Desde que nacemos hasta que morimos, somos educados para ser dóciles y útiles. La sociedad, en una intención mancomunada por sobrevivir crea espacios cerrados para la instrucción. El éxito de la instrucción está en aislar al hombre de otros espacios, imposibilitar un escape, cerrarle las puertas para que pueda comparar los distintos espacios. En la primera etapa de la vida nos topamos con la escuela, ese lugar abstraído al mundo y la familia donde se lleva a cabo la invención del niño, un nuevo rol, un actor que conlleva a una mayor dominación.
El tiempo también es otra forma de dominación, el hecho de organizar los hechos en secuencia o en serie, de dividir las circunstancias en pasado, presente o futuro crea un ambiente de mayor control. Por ejemplo en la escuela, el uso de grados y la división en clases del estudiantado ayuda a la formalización del aprendizaje. Hay mayor posibilidad de fiscalización y vigilancia, enfocarse en detalle.
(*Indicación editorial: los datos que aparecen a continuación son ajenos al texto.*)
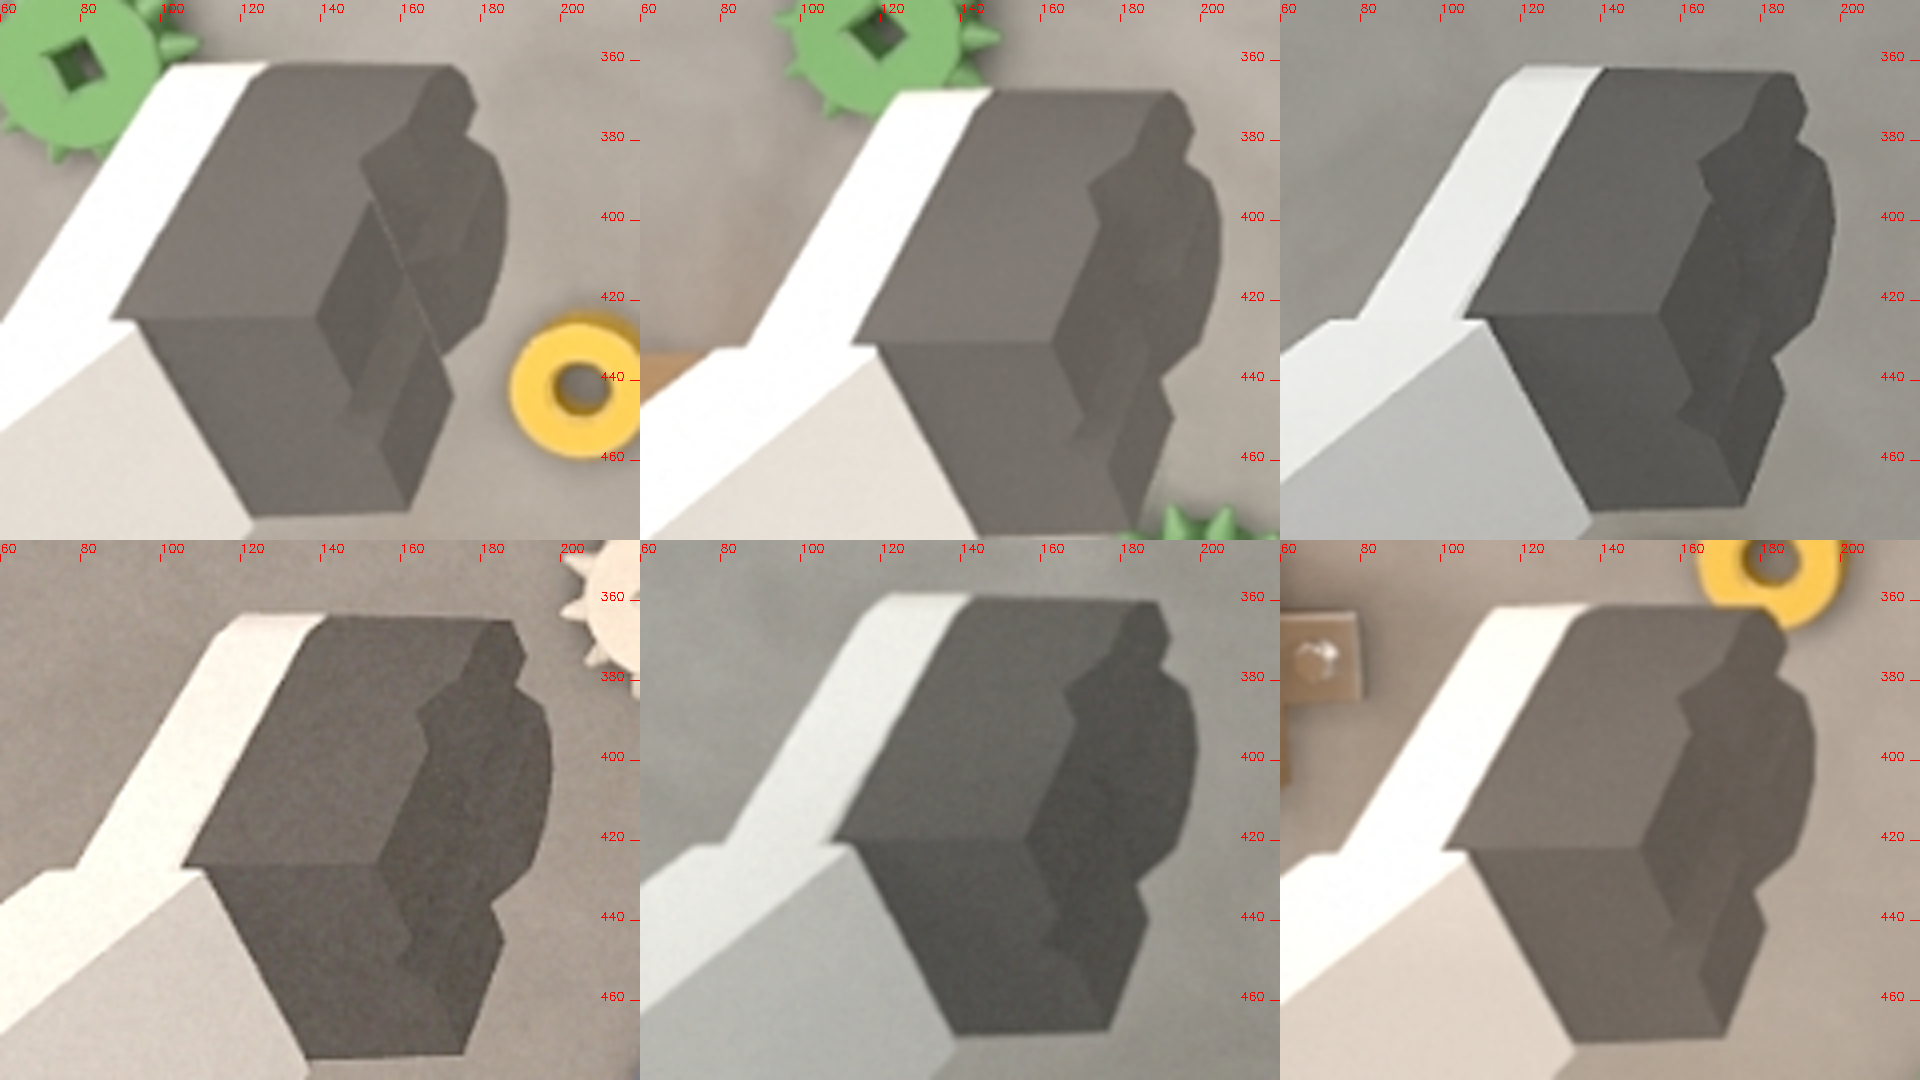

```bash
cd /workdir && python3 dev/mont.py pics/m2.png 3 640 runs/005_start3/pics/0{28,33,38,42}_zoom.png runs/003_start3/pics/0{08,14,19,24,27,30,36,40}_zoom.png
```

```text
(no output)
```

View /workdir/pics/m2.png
A partir de esta consideración, el pensador rompe con la idea tradicional de poder. Para Foucault el poder no es un patrimonio aristocrático, es decir, no hay dueños del poder, es algo que pertenece a los fueros íntimos del hombre. Lo que usualmente se denomina con el nombre de poder, no es más que control. Un rey puede controlar a su pueblo como le venga en gana pero eso no quiere decir que sea el más poderoso.
El poder se comporta como el adagio popular, no se sabe de dónde proviene ni donde termina. Satura todos los espacios, tanto los virtuales como los reales, nada escapa a su fluidez aterradora. Hay un ojo que todo lo vigila y a lo que nada escapa, como el de la novela de George Orwell, 1984, que llega a límites tan reprobables como el de violar el espacio legítimo de la intimidad para cerciorarse de que su régimen totalitario funcione a la perfección. Si no queremos ser gráficos y dejar a un lado la ficción literaria, basta que indaguemos en nuestro interior. ¿Acaso eso que llamamos conciencia es otra cosa que el gran ojo vigilante que todo lo ve? ¿Estaba tan lejos de la realidad el libro de Orwell? ¿No somos nosotros mismos nuestros peores verdugos?